An update on RICL power line proposal

Iowa Utilities Board issues an order denying Rock Island Clean Line's request for a separate hearing on use of eminent domain.

Editor's Note: The Iowa Utilities Board on Feb. 13 denied Rock Island Clean Line's "Motion to Consider Eminent Domain Issue in a Separate Hearing." What does this mean for the proposed project seeking to build a high voltage power line across 375 miles of Iowa? In the following guest editorial, Carolyn Sheridan, president of the Preservation of Rural Iowa Alliance, gives us her view and an update on the situation.

SPEAKING UP: Members of the Preservation of Rural Iowa Alliance visited lawmakers at the Iowa Capitol in mid-February. Several legislators say they'll introduce a bill to prevent a Texas company from using eminent domain to obtain land to build a high voltage power line across Iowa.

Rock Island Clean Line LLC (RICL), a subsidiary of Clean Line Energy Partners LLC, is in the process of moving forward with its plan to build the transmission line from northwest Iowa into Illinois. This Texas-based company intends to deliver wind-generated electricity from northwest Iowa to users in Illinois and other states to the east, with the line ending near Chicago. The proposed plan has it crossing the Mississippi River near the Quad Cities.

The Iowa Utilities Board must grant approval to RICL before the company can build the line. Clean Line Energy Partners has asked the IUB to approve Clean Line's plan for the overhead direct current transmission line. The Alliance is opposed to the use of eminent domain by RICL for the proposed line. The Alliance advocates on behalf of landowners, families, businesses and community members and provides individuals and communities across the state with resources to protect private property rights. For information visit the Alliance website.

IUB denying RICL's eminent domain request is significant step

By CAROLYN SHERIDAN

Landowners whose farms are in the path of a proposed 375 mile long, high voltage transmission line across Iowa visited the Iowa Capitol to explain their concerns to state lawmakers.

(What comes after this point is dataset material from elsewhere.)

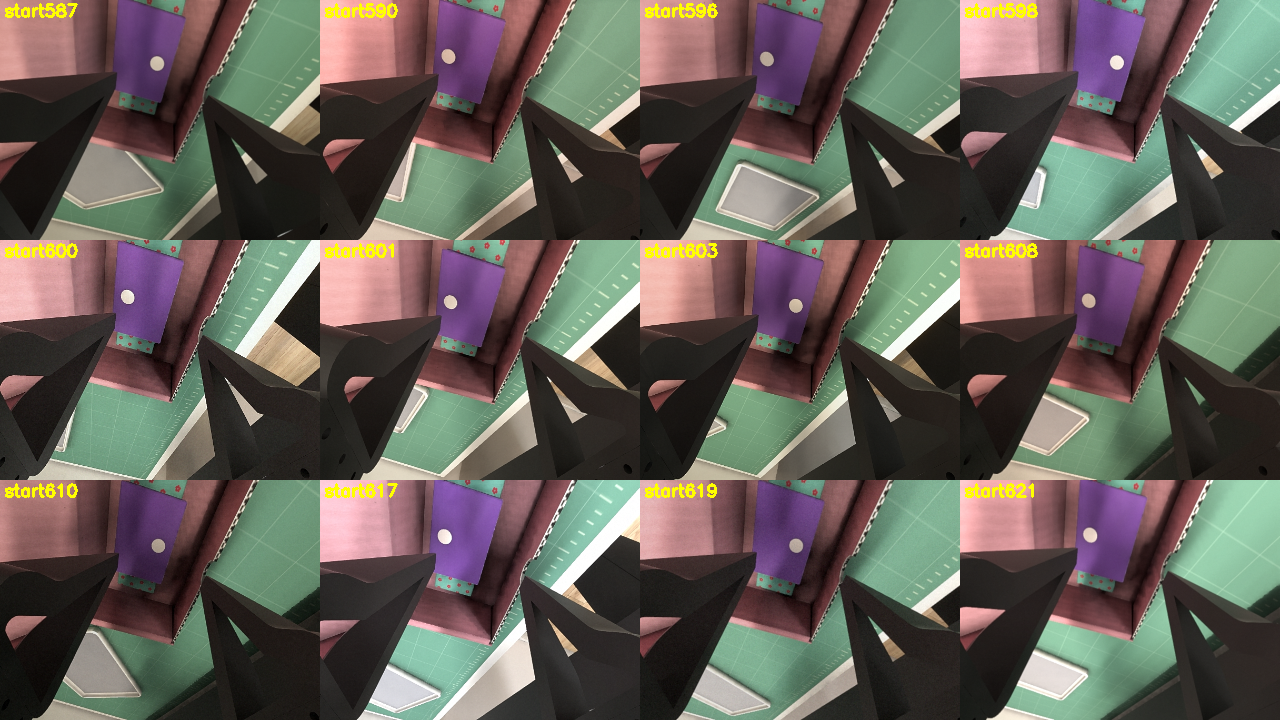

What is happening now? Is there something we need to do? These are common questions I heard as I traveled with other Preservation of Rural Iowa Alliance board members across Iowa at the beginning of the year. Meeting with hundreds of people in the middle of winter two years in a row gives us a new appreciation of rural Iowans and the value of this state for producing food that feeds the world.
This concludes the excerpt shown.